Em Petrolina, Ministro do Desenvolvimento Regional planeja soluções para otimizar Operação Pipa

Após reunião com integrantes do comando da Operação Pipa, o ministro do Desenvolvimento Regional, Gustavo Canuto repassou em entrevista suas impressões acerca das melhorias necessárias para o desenvolvimento desse programa. Cumprindo a primeira parte da agenda em Petrolina da sede do 72º Batalhão de Infantaria Motorizado (72BI), onde conheceu todas as etapas da operação, que inclui a contratação dos pipeiros, checagem e rastreamento, Canuto explicou que, o programa é executado com excelência pelo Exército Brasileiro, porém, onera as tropas com uma atividade que, em alguns aspectos, foge da sua função.

“A gente conheceu aqui detalhes da operação, assistimos agora a uma apresentação detalhada dos números, das dificuldades. Acho que a mensagem principal, primeiro: o Exército dá conta, entrega resultado, mas a operação sobrecarrega o efetivo e a atividade-fim das forças e que há necessidade de adotarmos outras ações para substituir a Operação Pipa onde for possível, mas sempre tendo como preocupação principal a manutenção da oferta de água”, explicou.

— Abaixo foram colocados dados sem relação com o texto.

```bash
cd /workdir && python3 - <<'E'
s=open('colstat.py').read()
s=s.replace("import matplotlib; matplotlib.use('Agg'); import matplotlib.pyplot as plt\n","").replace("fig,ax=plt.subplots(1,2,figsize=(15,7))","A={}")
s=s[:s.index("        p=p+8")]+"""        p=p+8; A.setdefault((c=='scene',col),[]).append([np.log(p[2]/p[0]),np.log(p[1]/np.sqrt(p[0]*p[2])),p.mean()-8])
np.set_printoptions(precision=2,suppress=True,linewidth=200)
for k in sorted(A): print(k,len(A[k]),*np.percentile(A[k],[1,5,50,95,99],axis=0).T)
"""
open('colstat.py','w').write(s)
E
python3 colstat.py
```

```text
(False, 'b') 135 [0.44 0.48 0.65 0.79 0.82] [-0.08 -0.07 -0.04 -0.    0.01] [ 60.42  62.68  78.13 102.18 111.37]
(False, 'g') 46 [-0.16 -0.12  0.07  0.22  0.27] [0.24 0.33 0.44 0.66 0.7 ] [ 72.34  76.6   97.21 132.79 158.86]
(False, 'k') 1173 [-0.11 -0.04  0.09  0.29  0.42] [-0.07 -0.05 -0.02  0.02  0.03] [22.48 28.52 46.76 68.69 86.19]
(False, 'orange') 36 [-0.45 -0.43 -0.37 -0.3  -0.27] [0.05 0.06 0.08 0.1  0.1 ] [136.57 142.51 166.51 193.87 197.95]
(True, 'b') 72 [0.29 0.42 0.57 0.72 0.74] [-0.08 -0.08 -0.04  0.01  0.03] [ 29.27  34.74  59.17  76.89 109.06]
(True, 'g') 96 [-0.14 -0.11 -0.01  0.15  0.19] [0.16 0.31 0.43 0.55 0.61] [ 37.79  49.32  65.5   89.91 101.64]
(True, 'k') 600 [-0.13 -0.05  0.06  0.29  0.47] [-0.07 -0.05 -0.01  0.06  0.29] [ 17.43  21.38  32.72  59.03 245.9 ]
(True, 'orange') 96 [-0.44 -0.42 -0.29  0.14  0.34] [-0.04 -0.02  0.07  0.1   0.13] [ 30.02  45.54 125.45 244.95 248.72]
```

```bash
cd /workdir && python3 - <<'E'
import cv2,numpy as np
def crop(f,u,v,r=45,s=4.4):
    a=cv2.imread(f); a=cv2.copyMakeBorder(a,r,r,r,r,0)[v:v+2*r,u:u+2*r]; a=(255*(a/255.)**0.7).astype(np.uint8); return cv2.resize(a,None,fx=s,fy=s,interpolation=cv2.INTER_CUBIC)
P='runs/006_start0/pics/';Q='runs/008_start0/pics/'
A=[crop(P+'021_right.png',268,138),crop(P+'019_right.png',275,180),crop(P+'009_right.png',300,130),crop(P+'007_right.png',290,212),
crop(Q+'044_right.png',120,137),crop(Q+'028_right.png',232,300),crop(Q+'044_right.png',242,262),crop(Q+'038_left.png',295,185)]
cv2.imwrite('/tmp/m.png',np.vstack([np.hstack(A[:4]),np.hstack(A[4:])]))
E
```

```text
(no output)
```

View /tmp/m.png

Segundo dados repassados pelo Comando-Geral Militar do Nordeste, 950 militares trabalham diariamente em numa média de aproximadamente 500 municípios da região Nordeste e Norte de Minas somando cerca de 1,8 milhão de pessoas atendidas pelo programa.

Entre as soluções pensadas para os entraves apresentados pelo Exército, o ministro apresentou três possibilidades. “Primeiro, ações estruturantes que são constantes do Plano Nacional da Segurança Hídrica para que tenhamos mananciais sejam mais próximos e o custo da operação fique menor. Também ações pontuais locais como o Programa Água Doce possibilitando a instalação de sistemas de dessalinização onde for possível para que essas comunidades sejam abastecidas dessa forma e não pela Operação Pipa e por fim, repensar, reformular a operação para que deixe essa sobrecarga no Exército, colocando de forma terceirizada em alguns carros, alugando estruturas que não estão dentro do Exército, principalmente pelo que o general Freire Gomes colocou uma preocupação de colocar tantos civis numa área militar que tem uma vida própria e que tem que ser preservada”, pontuou.

O Programa de Distribuição de Água Potável no Semiárido Brasileiro, conhecido como Operação Pipa, foi implementado pelo Governo Federal há mais de 20 anos com o objetivo de abastecer com de água potável para o consumo humano o Polígono da Seca Nordestino, norte de Minas Gerais e Espírito Santo. Este ano a atividade conta com a previsão orçamentária de R$ 750 milhões previstos pra 2019. Até agora foram gastos R$ 348 milhões.